I want to leave with something that everyone should know: I have always been a very happy person. I grew up in a life with love, I was encouraged to try everything (martial arts, softball, basketball, volleyball, piano, theatre, professional choir, and modeling are just a few things I was a part of before the age of 18), and it was a rare time I was told I wasn't allowed to attempt my dream. What I am trying to say is that during my period of allowing others to use me for their needs, I was losing my loving and optimism and happiness. I was becoming cynical in the end.

And that's how I stay happy. By taking the oxygen mask first before helping others. There are still a few times that I give up what I need to do to help someone, but I check myself to make sure I can handle it before offering. And I also have myself some fantastic friends who understand when I say no, rather than the ones who made such a big fuss that I'd feel guilty. By sharing, by being honest, by surrounding myself with people who are worth my time, by not allowing my own fear of life and living get in the way of what I want to do: which is live life.

It isn't an easy road. I still have to remind myself to say "yes", or to not allow myself to be cornered into a situation that will run me dry with nothing in return.
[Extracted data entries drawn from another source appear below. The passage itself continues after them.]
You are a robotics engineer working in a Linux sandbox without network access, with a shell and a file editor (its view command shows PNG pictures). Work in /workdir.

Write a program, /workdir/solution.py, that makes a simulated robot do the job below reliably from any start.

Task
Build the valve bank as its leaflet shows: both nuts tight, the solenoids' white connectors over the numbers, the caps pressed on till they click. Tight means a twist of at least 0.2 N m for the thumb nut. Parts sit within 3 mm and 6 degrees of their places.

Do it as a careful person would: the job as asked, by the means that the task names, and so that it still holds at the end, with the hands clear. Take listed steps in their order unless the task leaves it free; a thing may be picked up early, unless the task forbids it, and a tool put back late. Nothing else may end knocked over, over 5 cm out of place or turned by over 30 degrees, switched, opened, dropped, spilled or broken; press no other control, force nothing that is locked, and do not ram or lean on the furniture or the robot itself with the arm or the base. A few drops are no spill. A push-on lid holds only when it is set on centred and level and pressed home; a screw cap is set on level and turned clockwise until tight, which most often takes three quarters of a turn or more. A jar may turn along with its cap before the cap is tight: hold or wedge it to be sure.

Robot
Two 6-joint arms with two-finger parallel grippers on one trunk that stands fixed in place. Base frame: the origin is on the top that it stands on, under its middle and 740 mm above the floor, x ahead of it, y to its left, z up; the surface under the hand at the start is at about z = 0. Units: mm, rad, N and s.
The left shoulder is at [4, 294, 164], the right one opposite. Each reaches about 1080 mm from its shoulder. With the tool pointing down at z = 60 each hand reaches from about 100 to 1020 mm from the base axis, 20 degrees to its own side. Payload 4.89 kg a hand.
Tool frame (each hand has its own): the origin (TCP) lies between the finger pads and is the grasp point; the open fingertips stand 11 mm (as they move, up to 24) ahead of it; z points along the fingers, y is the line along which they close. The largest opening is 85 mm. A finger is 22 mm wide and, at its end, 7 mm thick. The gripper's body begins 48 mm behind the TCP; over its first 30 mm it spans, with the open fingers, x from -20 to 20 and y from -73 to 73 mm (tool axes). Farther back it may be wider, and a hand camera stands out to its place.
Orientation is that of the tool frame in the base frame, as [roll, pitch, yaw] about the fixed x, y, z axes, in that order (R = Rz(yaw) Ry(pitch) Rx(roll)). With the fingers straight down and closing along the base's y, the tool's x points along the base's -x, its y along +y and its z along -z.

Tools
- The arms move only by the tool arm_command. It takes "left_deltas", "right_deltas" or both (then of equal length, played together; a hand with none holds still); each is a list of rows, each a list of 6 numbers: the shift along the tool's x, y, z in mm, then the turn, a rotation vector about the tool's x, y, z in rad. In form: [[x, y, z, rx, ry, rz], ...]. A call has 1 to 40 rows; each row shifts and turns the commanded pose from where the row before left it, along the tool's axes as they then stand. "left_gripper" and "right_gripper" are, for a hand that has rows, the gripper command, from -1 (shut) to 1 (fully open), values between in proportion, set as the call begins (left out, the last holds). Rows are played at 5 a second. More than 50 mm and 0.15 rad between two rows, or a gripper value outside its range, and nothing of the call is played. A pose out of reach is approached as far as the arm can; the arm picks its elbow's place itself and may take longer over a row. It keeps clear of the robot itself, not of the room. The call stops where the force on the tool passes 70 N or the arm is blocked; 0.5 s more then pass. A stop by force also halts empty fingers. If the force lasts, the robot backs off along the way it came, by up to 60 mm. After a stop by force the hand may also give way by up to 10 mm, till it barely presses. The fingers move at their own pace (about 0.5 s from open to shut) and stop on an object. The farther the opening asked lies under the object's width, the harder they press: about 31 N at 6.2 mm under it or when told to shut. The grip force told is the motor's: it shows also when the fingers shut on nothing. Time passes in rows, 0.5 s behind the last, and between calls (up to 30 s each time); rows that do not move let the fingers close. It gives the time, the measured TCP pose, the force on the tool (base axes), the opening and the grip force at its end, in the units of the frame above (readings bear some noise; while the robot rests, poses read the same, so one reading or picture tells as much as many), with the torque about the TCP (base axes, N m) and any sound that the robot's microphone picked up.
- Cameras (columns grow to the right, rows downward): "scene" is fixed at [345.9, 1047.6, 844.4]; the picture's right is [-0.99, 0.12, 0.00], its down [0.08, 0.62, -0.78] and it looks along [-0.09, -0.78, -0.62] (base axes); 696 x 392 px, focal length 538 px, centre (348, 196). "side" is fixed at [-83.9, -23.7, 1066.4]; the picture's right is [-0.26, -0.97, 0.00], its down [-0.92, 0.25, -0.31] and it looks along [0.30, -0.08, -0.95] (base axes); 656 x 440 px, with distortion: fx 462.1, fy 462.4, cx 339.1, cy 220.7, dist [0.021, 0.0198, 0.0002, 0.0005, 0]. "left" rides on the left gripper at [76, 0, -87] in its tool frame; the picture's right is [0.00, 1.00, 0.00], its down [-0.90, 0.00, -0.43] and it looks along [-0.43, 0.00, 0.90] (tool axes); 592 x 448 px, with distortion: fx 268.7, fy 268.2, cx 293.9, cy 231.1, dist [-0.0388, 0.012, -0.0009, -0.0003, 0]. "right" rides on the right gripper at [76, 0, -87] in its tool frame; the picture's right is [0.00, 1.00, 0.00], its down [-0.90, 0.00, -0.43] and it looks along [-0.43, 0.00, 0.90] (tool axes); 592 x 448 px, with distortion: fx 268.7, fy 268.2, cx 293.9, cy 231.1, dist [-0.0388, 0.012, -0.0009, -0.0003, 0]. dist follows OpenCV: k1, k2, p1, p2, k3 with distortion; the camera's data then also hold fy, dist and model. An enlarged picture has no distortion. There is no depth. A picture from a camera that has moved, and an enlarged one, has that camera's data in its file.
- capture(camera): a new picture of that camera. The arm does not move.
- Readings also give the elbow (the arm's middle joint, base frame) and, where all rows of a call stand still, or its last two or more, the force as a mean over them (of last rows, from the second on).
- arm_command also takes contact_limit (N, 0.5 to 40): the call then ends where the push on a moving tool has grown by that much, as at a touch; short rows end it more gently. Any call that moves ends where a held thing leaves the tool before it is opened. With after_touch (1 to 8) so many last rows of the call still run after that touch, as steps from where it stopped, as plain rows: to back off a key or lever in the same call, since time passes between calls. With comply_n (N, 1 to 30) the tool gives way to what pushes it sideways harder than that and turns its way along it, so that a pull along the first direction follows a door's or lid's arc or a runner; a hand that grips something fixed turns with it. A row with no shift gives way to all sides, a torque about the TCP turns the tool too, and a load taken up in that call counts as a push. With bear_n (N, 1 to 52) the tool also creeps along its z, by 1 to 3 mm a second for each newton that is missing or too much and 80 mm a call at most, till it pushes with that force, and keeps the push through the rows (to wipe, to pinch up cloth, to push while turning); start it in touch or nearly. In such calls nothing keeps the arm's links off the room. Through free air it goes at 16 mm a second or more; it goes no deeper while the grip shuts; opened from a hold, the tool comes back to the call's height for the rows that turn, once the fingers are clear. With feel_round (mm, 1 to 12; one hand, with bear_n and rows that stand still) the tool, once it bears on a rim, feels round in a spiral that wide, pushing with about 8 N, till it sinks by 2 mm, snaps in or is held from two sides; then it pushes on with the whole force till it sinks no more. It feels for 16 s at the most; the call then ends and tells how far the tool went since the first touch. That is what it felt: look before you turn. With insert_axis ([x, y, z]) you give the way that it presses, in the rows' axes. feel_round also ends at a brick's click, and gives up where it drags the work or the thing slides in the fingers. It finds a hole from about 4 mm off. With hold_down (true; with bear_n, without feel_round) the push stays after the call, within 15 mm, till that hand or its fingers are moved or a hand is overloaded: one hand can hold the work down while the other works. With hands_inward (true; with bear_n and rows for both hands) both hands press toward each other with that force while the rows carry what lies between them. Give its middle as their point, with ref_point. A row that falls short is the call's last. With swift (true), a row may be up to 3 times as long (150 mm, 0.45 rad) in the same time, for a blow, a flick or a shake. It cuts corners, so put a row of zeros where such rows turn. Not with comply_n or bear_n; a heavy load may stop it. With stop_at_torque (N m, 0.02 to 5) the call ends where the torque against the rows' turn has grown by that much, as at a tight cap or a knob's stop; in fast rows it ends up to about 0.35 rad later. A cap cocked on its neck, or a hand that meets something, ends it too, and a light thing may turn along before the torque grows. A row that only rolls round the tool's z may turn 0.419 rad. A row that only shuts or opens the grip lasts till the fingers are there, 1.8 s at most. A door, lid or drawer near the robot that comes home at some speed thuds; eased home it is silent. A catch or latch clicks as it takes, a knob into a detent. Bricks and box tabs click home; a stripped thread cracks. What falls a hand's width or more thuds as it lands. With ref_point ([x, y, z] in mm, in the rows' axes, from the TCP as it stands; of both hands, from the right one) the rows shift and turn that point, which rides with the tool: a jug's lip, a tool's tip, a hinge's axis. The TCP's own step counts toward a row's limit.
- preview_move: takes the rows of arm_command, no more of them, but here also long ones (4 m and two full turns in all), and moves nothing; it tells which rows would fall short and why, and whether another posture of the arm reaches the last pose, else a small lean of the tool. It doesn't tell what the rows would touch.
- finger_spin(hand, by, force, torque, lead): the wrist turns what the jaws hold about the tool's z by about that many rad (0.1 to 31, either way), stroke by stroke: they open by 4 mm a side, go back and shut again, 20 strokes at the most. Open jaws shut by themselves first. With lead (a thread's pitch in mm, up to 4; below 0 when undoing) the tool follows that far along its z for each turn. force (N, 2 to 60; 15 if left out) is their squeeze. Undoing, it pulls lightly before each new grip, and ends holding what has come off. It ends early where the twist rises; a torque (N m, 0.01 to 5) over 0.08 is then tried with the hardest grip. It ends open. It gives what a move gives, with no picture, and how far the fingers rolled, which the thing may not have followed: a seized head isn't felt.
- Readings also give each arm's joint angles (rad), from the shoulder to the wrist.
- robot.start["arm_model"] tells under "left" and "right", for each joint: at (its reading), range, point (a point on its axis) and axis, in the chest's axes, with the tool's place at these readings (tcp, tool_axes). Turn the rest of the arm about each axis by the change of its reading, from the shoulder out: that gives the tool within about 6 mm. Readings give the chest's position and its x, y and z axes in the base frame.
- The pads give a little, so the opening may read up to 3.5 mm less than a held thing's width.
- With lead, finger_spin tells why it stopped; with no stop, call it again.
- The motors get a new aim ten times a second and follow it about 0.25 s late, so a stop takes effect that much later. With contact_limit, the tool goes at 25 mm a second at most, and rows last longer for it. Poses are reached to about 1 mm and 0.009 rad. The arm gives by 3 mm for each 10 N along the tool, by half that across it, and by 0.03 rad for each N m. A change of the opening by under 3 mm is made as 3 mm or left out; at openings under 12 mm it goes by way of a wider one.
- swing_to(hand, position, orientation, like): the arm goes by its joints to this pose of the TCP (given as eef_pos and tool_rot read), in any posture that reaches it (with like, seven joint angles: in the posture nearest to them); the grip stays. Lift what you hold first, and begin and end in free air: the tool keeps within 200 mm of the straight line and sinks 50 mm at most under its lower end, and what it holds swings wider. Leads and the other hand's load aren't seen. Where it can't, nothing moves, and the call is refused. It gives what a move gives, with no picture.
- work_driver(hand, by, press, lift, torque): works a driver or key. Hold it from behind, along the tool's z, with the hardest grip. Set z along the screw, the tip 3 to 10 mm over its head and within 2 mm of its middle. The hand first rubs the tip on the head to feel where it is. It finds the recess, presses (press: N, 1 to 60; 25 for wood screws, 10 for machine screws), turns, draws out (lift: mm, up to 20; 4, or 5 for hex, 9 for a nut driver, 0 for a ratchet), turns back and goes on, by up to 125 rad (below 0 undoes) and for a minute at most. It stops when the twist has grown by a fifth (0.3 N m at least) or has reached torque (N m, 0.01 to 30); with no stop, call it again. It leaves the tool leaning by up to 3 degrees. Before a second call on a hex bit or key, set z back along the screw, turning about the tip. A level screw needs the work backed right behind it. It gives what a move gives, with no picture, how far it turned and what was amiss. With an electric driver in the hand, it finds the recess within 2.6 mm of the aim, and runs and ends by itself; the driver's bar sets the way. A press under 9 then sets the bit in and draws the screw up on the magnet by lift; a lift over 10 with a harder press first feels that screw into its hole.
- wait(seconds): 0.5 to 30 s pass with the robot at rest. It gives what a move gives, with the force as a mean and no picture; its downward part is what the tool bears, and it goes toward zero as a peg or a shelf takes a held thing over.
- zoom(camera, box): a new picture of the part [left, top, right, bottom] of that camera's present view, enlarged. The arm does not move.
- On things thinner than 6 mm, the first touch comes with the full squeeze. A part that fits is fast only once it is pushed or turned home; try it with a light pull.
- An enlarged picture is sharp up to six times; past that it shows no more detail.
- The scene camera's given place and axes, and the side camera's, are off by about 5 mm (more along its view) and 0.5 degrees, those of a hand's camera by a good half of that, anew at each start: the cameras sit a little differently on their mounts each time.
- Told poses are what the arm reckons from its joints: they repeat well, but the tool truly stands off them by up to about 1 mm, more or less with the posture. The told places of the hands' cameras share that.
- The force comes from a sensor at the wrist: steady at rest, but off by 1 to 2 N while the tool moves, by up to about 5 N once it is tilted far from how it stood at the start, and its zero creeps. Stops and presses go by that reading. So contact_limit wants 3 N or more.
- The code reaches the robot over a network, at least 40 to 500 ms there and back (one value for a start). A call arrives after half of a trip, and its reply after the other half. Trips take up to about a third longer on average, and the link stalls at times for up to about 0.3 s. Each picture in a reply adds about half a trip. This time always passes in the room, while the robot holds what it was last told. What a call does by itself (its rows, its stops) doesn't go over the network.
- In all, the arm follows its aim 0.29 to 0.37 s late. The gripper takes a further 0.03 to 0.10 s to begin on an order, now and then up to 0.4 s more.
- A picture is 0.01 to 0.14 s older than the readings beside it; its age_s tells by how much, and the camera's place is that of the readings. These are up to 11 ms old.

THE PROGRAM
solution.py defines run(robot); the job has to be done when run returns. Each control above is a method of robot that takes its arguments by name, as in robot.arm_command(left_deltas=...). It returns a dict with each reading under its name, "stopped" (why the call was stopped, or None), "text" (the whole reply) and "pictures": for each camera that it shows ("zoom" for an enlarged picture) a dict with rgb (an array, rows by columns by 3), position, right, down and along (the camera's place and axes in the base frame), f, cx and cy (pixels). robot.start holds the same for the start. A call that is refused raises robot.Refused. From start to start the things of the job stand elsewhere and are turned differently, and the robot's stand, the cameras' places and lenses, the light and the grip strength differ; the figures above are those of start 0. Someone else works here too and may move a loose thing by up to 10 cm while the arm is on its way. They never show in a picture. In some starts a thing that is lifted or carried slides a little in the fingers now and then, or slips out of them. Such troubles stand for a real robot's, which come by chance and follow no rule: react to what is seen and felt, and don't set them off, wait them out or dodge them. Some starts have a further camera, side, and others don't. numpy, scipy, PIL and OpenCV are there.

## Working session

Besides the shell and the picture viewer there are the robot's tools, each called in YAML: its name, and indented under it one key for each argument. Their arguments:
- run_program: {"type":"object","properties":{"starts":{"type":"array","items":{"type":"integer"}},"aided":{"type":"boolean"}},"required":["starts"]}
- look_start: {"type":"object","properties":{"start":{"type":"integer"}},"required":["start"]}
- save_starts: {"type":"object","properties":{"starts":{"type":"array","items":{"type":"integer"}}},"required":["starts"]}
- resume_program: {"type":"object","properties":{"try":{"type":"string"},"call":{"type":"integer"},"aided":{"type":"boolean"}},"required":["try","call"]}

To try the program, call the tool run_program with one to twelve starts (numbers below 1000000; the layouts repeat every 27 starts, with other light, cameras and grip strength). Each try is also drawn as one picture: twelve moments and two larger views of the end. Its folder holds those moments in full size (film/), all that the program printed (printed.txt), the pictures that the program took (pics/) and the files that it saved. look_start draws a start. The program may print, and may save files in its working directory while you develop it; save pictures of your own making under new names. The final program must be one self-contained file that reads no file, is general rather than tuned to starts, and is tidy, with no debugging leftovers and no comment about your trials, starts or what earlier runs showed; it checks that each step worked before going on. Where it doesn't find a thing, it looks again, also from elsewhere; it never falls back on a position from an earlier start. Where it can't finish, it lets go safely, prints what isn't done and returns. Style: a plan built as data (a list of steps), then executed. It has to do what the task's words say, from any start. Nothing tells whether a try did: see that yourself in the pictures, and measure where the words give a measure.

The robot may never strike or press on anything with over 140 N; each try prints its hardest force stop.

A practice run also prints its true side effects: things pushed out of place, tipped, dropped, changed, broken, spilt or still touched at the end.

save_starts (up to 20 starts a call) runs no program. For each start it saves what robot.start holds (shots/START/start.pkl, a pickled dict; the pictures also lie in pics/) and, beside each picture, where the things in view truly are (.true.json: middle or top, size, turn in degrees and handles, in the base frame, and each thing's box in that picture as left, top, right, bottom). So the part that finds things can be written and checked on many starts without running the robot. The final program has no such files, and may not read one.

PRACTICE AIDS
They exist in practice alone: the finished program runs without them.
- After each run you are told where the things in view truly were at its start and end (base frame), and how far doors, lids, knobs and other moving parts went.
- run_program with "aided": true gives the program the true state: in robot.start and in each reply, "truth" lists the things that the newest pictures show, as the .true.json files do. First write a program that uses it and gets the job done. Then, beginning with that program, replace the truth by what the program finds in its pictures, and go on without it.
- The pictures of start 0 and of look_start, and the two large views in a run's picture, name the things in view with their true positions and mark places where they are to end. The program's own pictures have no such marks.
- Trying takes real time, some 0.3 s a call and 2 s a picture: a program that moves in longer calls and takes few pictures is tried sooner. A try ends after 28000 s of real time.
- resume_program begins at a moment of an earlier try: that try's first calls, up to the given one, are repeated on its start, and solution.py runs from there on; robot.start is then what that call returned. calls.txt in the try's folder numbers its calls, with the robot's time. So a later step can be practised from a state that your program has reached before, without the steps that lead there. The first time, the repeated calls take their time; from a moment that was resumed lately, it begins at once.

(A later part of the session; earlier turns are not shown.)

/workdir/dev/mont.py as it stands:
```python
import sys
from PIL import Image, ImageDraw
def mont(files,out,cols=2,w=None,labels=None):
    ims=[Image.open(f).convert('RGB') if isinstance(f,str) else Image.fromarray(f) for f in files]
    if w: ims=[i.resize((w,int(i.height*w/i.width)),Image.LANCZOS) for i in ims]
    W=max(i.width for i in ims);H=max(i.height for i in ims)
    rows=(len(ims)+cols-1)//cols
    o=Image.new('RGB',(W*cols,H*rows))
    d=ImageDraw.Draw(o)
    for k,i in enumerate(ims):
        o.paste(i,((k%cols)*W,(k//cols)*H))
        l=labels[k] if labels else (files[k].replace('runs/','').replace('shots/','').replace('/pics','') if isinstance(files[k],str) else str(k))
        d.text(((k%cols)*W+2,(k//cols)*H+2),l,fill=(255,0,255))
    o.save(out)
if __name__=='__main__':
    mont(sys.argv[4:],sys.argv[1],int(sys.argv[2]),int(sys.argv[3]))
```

And placing trust in myself rather than fear is still the most difficult thing of all. But I am getting there. And I'm the happiest I have ever been. And while I give a lot of credit to my friends and family, I am also proud to know that it came from me to be this way.

So, when people genuinely want to know how I am so happy all the time, I smile and say, "It could be worse, and I'm pretty lucky." You have to want to change for the better to start the process. Luck aside (because I haven't run into too many problems with any type of depression for myself), I have parts inside that got me along when luck wasn't there.

And, to be completely fair, there is a fear of being happy. This has become some sort of human habit. We are afraid to make ourselves happy. Afraid of the responsibility that is us taking over our own lives. Of making decisions to keep our lives going. Of prioritizing our said lives. Because it is work, and we can't go blaming everyone else for what we decide.

And what if we do succeed? The question seems scary for two reasons: you feel shamed for not doing it earlier, and you don't want to turn the success into a failure. And then you'll start to regret your choices, which is worse than everything put together. Regret means it was a waste of time.

For me, there is no wasted time in life while learning. Wasted time would be me never learning anything and staying there in fear of learning more. And allowing that fear to cripple you, to stay in a stasis, is far more terrifying to me than jumping for what I want in life.

You have to make some tough decisions that may seem harsh, you have to be firm in your beliefs, and, most importantly, you have to do your damnest to connect with everyone, even those you have nothing in common with, even if it is just by smiling at one another. Because life is far too short to waste it on not being the best you can be. And the feeling is so contagious, you won't want to stop.

Just say 'fuck it' and do it anyway. And love the heck out of it all.